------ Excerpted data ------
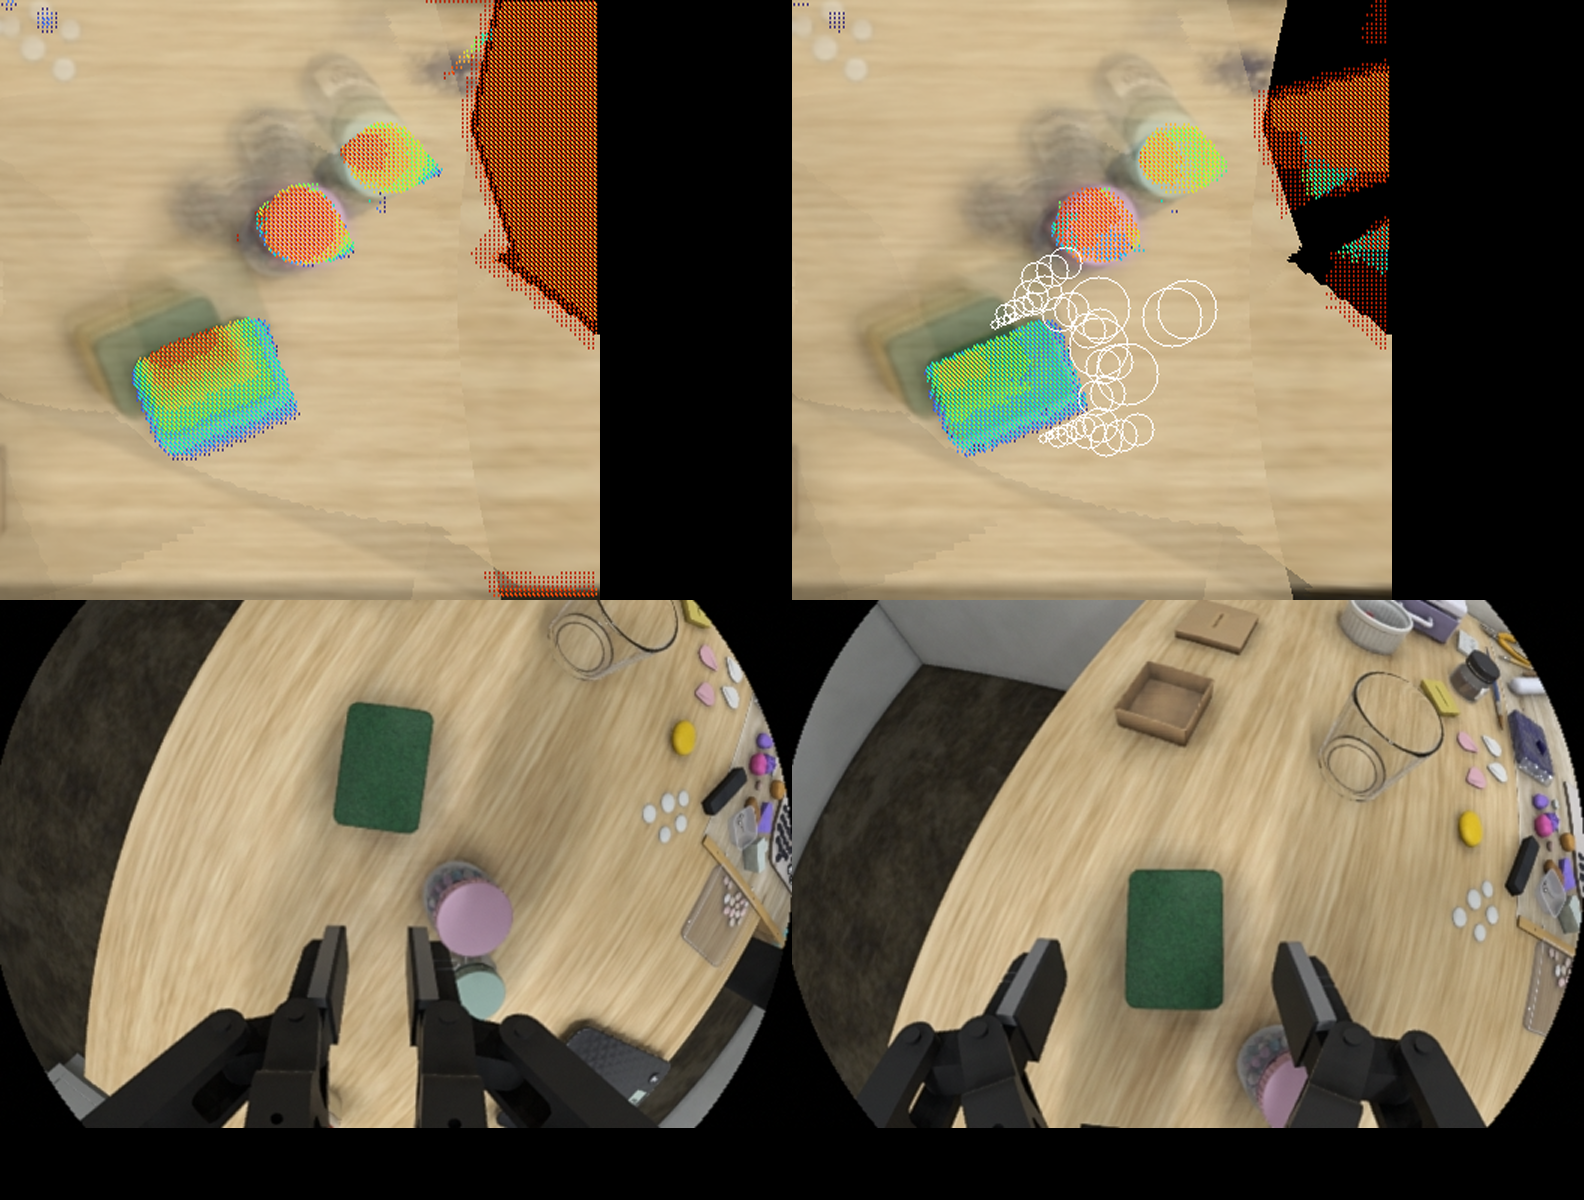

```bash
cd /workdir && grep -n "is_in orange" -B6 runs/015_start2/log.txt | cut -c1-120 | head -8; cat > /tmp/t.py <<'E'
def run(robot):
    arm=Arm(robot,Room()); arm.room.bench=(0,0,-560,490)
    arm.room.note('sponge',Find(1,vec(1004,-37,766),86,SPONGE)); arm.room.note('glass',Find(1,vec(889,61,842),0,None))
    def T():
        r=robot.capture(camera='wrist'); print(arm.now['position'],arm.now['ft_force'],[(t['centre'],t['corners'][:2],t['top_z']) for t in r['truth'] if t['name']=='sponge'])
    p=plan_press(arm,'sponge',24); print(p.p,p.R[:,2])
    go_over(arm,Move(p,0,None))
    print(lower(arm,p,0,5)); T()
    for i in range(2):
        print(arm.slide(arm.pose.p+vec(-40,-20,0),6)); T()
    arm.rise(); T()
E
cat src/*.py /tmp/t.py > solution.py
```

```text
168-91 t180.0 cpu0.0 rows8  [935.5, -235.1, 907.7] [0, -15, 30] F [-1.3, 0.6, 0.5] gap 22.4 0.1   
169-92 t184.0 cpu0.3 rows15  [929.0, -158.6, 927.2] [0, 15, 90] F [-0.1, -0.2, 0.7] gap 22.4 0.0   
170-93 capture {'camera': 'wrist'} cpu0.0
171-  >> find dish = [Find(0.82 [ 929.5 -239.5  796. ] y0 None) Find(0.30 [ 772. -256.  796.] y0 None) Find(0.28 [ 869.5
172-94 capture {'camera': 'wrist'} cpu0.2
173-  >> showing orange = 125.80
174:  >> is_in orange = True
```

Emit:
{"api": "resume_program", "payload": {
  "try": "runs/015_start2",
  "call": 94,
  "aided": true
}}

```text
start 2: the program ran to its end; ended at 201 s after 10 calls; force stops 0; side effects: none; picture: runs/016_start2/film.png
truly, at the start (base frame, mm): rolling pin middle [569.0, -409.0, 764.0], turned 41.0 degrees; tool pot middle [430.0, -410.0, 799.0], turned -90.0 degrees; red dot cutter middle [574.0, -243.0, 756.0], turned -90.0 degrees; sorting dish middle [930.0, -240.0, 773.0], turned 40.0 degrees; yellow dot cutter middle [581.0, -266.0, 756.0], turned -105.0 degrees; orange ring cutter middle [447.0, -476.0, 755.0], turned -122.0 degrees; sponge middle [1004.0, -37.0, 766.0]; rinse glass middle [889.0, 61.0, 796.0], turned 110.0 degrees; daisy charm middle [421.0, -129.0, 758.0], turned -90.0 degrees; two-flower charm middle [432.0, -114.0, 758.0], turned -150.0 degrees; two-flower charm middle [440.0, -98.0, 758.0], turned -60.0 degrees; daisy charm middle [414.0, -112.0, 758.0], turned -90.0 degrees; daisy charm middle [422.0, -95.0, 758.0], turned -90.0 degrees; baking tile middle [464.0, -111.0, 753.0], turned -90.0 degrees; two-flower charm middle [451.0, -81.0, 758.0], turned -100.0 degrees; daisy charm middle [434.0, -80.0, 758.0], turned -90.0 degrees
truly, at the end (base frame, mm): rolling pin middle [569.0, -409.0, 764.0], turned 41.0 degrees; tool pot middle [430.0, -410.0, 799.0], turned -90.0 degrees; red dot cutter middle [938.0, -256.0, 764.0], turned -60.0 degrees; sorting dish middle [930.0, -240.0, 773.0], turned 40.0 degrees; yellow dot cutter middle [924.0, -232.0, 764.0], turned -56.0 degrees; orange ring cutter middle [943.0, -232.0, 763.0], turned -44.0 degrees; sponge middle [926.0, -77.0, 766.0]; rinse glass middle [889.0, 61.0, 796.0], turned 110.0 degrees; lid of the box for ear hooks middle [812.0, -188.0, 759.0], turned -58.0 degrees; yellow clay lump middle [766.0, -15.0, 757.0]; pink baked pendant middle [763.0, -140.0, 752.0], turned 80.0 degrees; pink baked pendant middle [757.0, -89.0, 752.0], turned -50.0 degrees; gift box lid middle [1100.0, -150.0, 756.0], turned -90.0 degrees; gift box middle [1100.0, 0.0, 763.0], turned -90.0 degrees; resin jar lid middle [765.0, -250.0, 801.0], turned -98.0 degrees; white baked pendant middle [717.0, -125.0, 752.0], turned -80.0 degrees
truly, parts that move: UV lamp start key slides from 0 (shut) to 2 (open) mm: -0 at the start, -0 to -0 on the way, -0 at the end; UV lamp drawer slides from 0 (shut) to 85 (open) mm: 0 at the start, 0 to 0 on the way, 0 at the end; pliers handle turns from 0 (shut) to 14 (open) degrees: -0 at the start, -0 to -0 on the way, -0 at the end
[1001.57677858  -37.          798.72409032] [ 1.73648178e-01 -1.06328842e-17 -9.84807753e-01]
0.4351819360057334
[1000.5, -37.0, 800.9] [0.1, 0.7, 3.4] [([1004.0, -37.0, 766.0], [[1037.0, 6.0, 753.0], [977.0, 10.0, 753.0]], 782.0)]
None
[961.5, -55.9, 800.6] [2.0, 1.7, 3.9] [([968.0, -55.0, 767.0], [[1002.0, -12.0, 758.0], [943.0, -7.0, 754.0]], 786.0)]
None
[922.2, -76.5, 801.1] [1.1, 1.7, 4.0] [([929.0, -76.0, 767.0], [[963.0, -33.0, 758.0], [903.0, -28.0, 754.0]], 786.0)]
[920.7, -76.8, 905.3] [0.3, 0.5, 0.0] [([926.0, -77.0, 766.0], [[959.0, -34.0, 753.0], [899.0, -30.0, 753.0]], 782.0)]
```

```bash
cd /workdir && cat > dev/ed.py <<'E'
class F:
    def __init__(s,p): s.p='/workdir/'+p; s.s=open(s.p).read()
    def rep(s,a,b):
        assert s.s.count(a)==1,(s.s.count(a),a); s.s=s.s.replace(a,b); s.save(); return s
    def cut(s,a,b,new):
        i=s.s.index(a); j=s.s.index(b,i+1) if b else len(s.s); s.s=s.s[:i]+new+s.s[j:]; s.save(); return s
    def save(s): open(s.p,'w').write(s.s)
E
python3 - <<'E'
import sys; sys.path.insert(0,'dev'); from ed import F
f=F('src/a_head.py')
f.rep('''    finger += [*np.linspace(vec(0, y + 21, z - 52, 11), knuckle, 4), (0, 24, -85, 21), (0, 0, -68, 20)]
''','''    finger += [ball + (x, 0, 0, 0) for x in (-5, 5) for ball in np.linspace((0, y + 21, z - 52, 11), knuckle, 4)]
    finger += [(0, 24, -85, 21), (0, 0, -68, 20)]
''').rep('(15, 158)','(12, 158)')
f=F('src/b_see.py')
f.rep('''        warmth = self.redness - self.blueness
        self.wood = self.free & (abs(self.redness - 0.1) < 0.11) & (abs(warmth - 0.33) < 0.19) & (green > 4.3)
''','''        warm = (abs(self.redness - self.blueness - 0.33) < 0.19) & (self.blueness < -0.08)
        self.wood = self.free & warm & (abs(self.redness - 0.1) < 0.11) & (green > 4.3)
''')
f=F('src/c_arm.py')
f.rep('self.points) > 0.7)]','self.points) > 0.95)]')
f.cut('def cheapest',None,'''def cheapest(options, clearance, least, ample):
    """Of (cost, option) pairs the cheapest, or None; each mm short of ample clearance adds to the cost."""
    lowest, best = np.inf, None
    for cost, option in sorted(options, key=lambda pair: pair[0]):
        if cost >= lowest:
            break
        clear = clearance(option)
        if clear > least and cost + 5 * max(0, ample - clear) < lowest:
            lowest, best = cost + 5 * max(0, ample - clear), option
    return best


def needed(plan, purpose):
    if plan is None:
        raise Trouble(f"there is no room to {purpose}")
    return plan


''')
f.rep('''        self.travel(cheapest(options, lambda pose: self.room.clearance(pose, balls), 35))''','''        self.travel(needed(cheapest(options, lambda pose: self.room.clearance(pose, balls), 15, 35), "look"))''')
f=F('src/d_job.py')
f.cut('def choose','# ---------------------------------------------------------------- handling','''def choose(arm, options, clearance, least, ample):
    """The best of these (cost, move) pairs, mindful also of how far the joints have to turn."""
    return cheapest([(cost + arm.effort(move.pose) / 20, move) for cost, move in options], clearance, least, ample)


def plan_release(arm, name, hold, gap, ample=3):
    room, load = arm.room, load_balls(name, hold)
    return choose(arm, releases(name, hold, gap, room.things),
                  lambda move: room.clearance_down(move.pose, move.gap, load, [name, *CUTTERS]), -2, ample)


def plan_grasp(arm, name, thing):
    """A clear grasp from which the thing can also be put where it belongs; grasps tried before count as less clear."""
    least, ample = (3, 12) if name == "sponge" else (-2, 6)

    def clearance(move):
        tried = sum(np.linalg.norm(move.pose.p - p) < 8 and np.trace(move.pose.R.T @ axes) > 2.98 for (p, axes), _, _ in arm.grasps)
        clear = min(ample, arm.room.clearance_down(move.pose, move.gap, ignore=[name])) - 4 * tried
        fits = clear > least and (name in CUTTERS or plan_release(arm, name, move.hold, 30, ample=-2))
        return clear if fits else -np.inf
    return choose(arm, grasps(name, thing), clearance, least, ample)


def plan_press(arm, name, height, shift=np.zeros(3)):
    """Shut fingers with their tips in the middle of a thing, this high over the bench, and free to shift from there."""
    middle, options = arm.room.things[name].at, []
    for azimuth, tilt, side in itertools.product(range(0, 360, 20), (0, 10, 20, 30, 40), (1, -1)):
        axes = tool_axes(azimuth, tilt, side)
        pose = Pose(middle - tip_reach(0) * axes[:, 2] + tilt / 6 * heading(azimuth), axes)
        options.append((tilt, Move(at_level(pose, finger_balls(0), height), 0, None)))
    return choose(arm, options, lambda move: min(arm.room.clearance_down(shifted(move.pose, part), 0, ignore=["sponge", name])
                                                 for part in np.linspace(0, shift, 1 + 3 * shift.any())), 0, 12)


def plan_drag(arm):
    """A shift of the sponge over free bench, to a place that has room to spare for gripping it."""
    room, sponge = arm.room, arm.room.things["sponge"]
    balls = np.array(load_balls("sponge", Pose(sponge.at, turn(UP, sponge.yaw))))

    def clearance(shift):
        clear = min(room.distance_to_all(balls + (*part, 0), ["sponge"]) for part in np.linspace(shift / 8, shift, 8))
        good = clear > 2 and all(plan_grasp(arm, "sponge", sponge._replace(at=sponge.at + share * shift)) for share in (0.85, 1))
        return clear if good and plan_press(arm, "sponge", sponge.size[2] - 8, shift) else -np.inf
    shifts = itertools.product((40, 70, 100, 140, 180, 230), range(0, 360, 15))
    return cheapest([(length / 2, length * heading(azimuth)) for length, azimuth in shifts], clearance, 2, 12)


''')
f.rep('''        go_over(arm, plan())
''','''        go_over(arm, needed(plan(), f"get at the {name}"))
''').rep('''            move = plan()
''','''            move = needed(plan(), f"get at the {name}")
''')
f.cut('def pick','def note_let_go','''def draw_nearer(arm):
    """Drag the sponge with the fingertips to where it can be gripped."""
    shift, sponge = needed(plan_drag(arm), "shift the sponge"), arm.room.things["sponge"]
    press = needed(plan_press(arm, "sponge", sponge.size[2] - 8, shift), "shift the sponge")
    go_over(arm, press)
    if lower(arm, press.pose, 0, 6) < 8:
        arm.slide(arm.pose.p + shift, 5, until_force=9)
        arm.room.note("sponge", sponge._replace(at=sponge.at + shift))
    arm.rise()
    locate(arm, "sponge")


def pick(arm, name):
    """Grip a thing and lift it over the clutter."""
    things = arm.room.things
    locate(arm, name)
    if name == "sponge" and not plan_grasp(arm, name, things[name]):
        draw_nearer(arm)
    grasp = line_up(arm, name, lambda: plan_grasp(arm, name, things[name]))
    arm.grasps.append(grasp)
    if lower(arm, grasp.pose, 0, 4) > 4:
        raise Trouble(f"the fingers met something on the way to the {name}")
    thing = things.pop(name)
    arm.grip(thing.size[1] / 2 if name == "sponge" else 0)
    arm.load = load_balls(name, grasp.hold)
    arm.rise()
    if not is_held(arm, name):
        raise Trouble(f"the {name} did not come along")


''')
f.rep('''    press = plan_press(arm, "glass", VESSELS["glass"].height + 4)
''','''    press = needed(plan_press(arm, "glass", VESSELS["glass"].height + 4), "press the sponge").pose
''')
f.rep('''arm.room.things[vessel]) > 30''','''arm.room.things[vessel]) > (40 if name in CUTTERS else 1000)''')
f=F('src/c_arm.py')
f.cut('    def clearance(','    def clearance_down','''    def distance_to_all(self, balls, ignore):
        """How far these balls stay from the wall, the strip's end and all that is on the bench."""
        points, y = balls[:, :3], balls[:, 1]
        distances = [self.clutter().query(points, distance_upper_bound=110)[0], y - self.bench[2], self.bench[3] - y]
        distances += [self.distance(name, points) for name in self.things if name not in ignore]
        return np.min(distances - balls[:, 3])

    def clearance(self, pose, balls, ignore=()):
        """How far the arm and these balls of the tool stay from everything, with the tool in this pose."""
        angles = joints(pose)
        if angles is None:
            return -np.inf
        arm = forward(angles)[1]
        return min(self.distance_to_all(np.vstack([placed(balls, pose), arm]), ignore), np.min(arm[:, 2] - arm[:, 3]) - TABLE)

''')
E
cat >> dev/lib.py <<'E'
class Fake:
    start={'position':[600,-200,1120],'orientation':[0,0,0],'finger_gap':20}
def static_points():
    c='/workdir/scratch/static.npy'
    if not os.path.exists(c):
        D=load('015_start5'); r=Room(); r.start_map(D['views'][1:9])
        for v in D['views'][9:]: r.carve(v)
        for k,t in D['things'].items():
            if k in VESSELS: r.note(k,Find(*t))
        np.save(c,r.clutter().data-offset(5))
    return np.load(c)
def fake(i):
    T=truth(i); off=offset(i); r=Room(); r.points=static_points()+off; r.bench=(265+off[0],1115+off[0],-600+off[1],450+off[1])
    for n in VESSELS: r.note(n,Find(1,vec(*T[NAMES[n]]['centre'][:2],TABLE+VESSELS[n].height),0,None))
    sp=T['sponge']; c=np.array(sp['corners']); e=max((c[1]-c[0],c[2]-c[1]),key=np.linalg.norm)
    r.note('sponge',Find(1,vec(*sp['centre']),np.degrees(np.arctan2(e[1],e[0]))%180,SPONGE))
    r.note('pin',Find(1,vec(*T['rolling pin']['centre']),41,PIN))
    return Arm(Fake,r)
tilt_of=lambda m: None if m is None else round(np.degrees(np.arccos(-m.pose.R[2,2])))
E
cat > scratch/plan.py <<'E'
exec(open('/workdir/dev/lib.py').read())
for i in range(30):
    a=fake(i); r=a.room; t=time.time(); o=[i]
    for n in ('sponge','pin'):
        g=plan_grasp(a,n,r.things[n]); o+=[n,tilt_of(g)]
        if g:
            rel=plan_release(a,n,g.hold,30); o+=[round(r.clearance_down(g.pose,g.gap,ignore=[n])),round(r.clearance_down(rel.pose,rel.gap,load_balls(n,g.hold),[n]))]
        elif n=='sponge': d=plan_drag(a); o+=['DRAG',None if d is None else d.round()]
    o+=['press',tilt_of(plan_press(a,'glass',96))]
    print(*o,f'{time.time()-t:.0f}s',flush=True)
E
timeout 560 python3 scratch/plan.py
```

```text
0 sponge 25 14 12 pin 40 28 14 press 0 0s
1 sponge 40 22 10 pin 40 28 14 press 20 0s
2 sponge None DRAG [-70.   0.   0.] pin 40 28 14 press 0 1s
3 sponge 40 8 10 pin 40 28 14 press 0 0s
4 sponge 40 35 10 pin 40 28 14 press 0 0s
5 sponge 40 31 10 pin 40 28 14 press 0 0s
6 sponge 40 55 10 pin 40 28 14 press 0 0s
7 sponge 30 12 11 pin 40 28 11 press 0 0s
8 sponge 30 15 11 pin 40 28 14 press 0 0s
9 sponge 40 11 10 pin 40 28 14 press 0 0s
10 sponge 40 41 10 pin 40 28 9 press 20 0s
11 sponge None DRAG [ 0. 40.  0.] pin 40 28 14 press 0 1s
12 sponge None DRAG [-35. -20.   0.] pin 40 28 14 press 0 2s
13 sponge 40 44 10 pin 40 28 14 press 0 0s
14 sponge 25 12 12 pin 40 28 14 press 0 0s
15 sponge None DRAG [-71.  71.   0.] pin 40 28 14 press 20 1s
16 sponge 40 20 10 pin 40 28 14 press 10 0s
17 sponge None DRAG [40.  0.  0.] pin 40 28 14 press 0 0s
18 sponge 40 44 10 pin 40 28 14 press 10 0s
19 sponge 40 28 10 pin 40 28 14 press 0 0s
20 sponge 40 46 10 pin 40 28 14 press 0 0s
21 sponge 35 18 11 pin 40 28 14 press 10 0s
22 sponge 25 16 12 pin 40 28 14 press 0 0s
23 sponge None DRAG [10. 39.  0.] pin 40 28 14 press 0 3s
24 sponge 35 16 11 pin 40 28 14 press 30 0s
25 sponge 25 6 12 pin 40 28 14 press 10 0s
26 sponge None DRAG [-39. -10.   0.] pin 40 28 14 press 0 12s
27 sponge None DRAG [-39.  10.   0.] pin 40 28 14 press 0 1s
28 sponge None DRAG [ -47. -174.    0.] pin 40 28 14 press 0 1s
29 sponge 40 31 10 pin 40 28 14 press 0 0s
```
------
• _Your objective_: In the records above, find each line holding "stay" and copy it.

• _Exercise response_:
        """How far these balls stay from the wall, the strip's end and all that is on the bench."""
        """How far the arm and these balls of the tool stay from everything, with the tool in this pose."""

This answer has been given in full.